Can I just say char1 + char2?
Or would I have to write a for loop to get individual elements and add them like this:
addchar[0] = char1[0];
addchar[1] = char1[1];
etc
etc
addchar[n] = char2[0];
addchar[n+1] = char2[1];
etc
etc
To clarify, if
char1 = "happy"
char2 = "birthday"
I want addchar to = happybirthday
For a C-only solution use strncat:
char destination[80] = "";
char string1[] = "Hello";
char string2[] = " World!";
/* Copy string1 to destination */
strncat(destination, string1, sizeof(destination));
/* Append string2 to destination */
strncat(destination, string2, sizeof(destination) - sizeof(string1));
Note that the strn* family of string functions are safer than the ones without n, because they avoid the possibility of buffer overruns.

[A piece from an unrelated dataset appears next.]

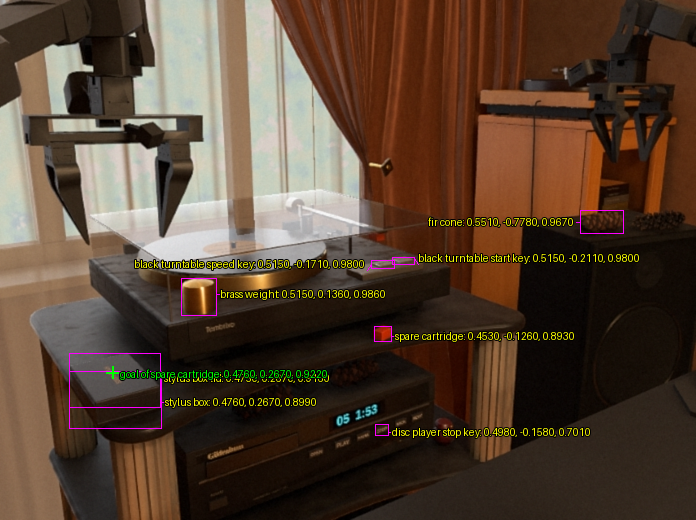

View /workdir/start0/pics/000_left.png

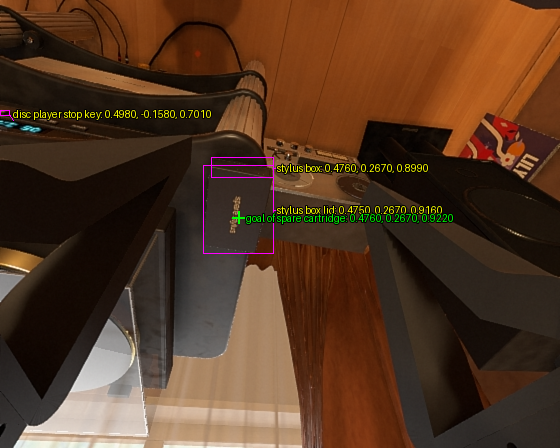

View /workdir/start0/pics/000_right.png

For a C++ solution, simply use std::string and operator+ or operator+=:
std::string destination("Hello ");
destination += "World";
destination += '!';
If you consider two trivial loops to be "manual", then yes, without using the standard library this is the only way.
char *append(const char *a, const char *b) {
int i = 0;
size_t na = strlen(a);
size_t nb = strlen(b);
char *r = (char*)calloc(na + nb + 1, 1);
for (i = 0; i < na; i++) {
r[i] = a[i];
}
for (i = 0; i < nb; i++) {
r[na + i] = b[i];
}
return r;
}
Remember to call free.
If you're using c++ just use an std::string. With std::strings, the + operator is supported, so you can do string1+string2.
Without using library functions, here is the procedure:
1. Point to the first character in string1.
2. While the current character at the pointer is not null, increment the pointer.
3. Create a "source" pointer pointing to string2.
4. While the character at the "source" location is not null:
4.1. Copy the character from the "source" location to the location pointed to by the String1 pointer.
4.2. Increment both pointers.
Unless this is homework, use C++ std::string for your text.
If you must use C style strings, use the library functions.
Library functions are optimized and validated, reducing your development time.
Alright, you want something like this:
char1 + char2
First, let's see the insane solution:
C:
char* StringAdd(char* a_Left, char* a_Right)
{
unsigned int length_left = strlen(a_Left);
unsigned int length_right = strlen(a_Right);
unsigned int length = length_left + length_right;
char* result = (char*)malloc(length);
// clear the string
memset(result, 0, length);
// copy the left part to the final string
memcpy(result, a_Left, length_left);
// append the right part the to the final string
memcpy(&result[length_left], a_Right, length_right);
// make sure the string actually ends
result[length] = 0;
return result;
}
C++:
char* StringAdd(char* a_Left, char* a_Right)
{
unsigned int length_left = strlen(a_Left);
unsigned int length_right = strlen(a_Right);
unsigned int length = length_left + length_right;
char* result = new char[length];
// clear the string
memset(result, 0, length);
// copy the left part to the final string
memcpy(result, a_Left, length_left);
// append the right part the to the final string
memcpy(&result[length_left], a_Right, length_right);
// make sure the string actually ends
result[length] = 0;
return result;
}
Now, let's see the sane solution:
char* StringAdd(char* a_Left, char* a_Right)
{
unsigned int length = strlen(a_Left) + strlen(a_Right);
char* result = new char[length];
strcpy(result, a_Left);
strcat(result, a_Right);
return result;
}
So, was this homework? I don't really care.
If it was, ask yourself: what did you learn?